RETURN OF THE RICK CONTROVERSIAL NEUHEISEL BACK FOR REUNION OF '80S BRUINS.
And now back to happier times. Simpler times. Back when players were his buddies, the crowd cheered, the victories fell into place.
There were no recruiting scandals. No charges of deserting a program he got into trouble. No white lies about job interviews. No job-ending basketball pools. Not even a single hat calamity.
Rick Neuheisel is coming back to the Rose Bowl today to hang out with the guys. His former UCLA teammates.

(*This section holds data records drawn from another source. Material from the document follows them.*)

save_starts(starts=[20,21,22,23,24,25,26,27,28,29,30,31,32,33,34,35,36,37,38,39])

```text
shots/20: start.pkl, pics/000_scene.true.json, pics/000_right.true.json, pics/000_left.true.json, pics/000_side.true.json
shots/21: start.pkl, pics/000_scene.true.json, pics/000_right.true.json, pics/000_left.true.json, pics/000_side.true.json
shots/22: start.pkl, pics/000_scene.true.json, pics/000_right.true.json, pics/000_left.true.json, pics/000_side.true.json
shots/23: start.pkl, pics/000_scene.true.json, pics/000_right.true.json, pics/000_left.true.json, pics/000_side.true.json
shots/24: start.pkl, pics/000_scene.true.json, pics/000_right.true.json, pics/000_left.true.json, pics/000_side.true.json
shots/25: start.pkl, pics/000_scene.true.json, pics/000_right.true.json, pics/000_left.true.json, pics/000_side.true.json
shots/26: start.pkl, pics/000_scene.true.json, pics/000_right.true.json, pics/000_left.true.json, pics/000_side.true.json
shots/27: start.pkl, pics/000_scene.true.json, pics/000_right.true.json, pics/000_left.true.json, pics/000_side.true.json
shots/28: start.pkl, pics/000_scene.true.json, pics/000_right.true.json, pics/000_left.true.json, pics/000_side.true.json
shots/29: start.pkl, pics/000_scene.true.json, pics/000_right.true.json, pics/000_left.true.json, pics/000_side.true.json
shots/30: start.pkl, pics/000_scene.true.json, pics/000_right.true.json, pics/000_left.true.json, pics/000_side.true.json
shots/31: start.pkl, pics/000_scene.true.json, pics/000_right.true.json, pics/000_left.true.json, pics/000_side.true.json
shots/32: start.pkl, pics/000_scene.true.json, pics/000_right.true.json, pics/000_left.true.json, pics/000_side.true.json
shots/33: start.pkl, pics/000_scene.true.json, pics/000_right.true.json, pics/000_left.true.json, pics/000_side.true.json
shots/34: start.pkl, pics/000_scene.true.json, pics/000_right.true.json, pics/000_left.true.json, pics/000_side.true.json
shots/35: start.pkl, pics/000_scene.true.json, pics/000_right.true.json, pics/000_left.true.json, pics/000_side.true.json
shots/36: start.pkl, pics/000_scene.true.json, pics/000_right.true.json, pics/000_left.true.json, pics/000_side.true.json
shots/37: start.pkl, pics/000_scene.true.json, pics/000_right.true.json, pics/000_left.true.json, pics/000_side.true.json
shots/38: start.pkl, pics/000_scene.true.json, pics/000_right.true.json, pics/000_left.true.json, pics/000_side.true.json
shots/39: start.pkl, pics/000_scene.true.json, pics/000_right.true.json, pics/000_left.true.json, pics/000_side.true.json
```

Back where he once quarterbacked the Bruins to a 45-9 trashing of fourth-ranked Illinois.
More than 100 players and coaches from the Bruins' 1982, 1983 and 1985 bowl teams are scheduled to attend today's UCLA-California game at the Rose Bowl.
None, though, will be more famous/infamous as the controversial Neuheisel.
``I'm really looking forward to getting back with friends who know me,'' Neuheisel said.
These are, again, tough times for Neuheisel. It's become something of a career theme. And it's left little middle ground for his followers.
People either believe he's a highly intelligent, innovative, forthright football coach who occasionally has made a well-chronicled mistake, or, as the seeming current majority, that he's sleaze.
``There's no question there's a misperception of me,'' Neuheisel said. ``People don't know me. They believe what they read. I can't control what people write.
``As in the case of most situations, there are two sides to every story. While I'd like to go into my side, it's not appropriate at this time because of legal ramifications. So I have to sit and take it.''
The legal ramifications would involve his lawsuit against the University of Washington for firing him last spring. Neuheisel was ousted for participating in an NCAA Tournament basketball pool, which he claims was an illegal dismissal.
This came after he initially denied interviewing for the San Francisco 49ers head-coaching job, where his former UCLA coach Terry Donahue is now general manager. Alas, a reporter happened to be in the San Francisco airport and overheard him talking about the interview on his cell phone.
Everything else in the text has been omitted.